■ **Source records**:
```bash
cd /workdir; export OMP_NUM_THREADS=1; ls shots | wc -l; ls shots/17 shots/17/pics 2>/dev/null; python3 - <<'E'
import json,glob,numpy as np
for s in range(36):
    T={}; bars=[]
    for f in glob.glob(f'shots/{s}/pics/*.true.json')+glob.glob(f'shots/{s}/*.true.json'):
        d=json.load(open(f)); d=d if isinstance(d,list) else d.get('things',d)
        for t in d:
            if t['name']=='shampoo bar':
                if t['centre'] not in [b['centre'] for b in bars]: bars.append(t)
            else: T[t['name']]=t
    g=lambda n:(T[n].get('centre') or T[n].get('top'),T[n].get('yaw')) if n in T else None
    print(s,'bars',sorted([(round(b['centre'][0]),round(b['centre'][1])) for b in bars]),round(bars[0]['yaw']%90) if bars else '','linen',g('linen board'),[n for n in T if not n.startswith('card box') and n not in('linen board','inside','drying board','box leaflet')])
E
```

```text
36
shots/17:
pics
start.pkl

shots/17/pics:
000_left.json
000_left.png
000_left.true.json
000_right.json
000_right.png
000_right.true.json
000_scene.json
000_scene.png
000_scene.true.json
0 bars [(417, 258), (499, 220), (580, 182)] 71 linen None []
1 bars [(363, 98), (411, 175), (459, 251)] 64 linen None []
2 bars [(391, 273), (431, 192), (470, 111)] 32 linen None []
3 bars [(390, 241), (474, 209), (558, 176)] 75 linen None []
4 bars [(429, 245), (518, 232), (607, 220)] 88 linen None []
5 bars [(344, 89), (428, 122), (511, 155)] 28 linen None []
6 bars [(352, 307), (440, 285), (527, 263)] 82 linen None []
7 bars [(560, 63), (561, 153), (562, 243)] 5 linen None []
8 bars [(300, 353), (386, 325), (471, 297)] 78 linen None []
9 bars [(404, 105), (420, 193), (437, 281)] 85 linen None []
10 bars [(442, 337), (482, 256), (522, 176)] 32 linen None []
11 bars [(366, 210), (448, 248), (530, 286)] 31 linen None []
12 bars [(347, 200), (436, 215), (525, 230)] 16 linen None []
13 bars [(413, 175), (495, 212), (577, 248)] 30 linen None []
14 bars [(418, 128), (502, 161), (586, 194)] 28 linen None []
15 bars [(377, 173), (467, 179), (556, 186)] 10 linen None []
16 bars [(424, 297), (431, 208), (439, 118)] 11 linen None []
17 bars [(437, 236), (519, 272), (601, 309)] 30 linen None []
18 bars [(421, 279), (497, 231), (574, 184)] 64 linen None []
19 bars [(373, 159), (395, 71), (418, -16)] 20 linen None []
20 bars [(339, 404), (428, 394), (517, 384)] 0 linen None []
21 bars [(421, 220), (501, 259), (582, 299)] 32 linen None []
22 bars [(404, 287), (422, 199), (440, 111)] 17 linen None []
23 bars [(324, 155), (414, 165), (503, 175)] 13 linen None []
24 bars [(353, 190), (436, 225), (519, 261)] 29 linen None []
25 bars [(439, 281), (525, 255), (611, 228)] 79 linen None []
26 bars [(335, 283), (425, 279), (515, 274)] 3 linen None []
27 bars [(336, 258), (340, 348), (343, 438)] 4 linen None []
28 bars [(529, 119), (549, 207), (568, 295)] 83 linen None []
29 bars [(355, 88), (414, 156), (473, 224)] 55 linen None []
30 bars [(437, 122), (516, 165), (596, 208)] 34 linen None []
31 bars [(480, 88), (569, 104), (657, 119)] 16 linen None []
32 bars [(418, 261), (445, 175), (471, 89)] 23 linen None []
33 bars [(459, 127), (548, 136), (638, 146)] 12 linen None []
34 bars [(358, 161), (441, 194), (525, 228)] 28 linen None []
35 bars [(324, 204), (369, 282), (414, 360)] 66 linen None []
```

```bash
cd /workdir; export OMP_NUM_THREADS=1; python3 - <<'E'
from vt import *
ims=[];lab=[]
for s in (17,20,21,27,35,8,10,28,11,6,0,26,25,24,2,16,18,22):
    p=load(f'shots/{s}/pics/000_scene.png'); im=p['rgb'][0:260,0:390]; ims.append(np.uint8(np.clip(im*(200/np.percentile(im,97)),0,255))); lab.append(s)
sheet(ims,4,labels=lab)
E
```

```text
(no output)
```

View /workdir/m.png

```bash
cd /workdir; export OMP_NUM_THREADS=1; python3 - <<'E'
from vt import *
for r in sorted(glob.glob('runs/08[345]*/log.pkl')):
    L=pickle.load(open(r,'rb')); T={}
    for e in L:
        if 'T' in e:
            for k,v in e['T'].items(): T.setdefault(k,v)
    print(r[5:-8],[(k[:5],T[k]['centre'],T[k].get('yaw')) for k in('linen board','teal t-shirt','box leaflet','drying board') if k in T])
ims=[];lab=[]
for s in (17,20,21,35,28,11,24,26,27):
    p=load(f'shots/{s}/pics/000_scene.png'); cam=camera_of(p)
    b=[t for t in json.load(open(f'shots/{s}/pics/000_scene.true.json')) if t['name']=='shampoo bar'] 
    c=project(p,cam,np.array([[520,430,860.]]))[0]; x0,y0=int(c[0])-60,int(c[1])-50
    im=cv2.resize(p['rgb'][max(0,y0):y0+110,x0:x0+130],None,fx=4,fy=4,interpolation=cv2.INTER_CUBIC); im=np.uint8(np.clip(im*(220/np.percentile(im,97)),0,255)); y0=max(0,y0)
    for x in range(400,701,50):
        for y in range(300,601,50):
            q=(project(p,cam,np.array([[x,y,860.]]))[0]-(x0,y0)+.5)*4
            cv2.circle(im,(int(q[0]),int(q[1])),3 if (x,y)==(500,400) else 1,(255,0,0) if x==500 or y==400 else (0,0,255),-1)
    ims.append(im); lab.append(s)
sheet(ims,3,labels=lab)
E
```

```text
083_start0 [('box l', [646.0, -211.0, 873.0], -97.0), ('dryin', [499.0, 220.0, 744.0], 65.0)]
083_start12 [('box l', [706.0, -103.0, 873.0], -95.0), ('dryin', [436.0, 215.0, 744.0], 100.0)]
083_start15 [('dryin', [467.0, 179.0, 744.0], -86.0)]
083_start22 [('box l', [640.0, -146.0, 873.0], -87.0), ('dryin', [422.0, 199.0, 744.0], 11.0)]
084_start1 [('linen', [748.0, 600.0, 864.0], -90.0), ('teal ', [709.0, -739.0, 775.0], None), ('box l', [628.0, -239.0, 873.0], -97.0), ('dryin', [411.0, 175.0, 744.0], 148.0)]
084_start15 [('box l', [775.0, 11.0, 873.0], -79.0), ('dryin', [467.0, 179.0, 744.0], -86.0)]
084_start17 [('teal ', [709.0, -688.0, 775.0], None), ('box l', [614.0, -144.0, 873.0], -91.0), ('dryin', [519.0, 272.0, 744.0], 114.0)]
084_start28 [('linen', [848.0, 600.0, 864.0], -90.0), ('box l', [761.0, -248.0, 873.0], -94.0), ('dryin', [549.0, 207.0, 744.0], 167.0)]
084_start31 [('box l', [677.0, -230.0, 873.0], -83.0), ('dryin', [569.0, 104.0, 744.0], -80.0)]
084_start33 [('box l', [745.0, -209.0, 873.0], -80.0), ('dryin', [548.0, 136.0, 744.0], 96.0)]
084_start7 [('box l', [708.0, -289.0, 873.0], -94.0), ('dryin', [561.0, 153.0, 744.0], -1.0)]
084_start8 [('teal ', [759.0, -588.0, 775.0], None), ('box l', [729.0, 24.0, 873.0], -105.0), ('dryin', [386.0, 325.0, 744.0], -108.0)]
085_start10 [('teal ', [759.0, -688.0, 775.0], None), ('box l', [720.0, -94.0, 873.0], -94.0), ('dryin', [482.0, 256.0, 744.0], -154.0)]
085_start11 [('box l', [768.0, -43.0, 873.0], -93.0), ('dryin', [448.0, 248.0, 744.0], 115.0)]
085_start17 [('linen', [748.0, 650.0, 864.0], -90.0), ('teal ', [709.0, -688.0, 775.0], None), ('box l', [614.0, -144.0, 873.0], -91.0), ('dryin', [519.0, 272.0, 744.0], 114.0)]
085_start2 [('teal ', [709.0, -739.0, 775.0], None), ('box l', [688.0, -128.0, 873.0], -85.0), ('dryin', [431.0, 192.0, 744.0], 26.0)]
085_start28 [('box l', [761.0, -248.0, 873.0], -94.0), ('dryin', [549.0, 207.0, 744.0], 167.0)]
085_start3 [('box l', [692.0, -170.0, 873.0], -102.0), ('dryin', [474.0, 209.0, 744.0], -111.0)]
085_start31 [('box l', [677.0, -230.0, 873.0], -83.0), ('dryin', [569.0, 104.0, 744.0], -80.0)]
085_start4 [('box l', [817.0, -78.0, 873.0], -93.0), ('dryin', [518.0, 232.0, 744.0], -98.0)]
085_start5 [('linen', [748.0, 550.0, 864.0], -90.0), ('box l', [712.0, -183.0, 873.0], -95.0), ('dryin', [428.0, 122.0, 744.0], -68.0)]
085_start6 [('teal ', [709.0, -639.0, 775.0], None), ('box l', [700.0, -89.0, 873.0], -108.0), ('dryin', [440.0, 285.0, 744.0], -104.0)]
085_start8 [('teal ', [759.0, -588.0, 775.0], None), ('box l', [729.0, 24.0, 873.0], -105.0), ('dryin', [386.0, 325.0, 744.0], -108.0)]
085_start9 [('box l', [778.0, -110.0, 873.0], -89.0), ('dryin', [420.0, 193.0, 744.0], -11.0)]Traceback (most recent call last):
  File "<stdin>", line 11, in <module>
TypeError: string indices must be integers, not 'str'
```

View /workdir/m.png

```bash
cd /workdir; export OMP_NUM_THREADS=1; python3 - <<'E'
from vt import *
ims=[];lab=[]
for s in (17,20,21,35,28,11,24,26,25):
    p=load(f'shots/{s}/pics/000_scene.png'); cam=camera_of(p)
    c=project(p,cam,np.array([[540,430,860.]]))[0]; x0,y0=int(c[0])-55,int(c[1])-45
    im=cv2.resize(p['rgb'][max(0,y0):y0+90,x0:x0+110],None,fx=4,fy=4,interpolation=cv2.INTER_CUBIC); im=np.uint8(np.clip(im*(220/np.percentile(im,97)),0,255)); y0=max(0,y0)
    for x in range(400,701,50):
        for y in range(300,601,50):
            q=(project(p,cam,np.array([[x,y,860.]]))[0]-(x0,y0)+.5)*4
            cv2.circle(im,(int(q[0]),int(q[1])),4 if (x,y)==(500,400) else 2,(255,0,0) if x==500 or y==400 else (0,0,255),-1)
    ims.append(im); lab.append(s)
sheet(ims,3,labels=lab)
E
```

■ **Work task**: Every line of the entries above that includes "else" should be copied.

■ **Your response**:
        d=json.load(open(f)); d=d if isinstance(d,list) else d.get('things',d)
            else: T[t['name']]=t
    g=lambda n:(T[n].get('centre') or T[n].get('top'),T[n].get('yaw')) if n in T else None
    print(s,'bars',sorted([(round(b['centre'][0]),round(b['centre'][1])) for b in bars]),round(bars[0]['yaw']%90) if bars else '','linen',g('linen board'),[n for n in T if not n.startswith('card box') and n not in('linen board','inside','drying board','box leaflet')])
            cv2.circle(im,(int(q[0]),int(q[1])),3 if (x,y)==(500,400) else 1,(255,0,0) if x==500 or y==400 else (0,0,255),-1)
            cv2.circle(im,(int(q[0]),int(q[1])),4 if (x,y)==(500,400) else 2,(255,0,0) if x==500 or y==400 else (0,0,255),-1)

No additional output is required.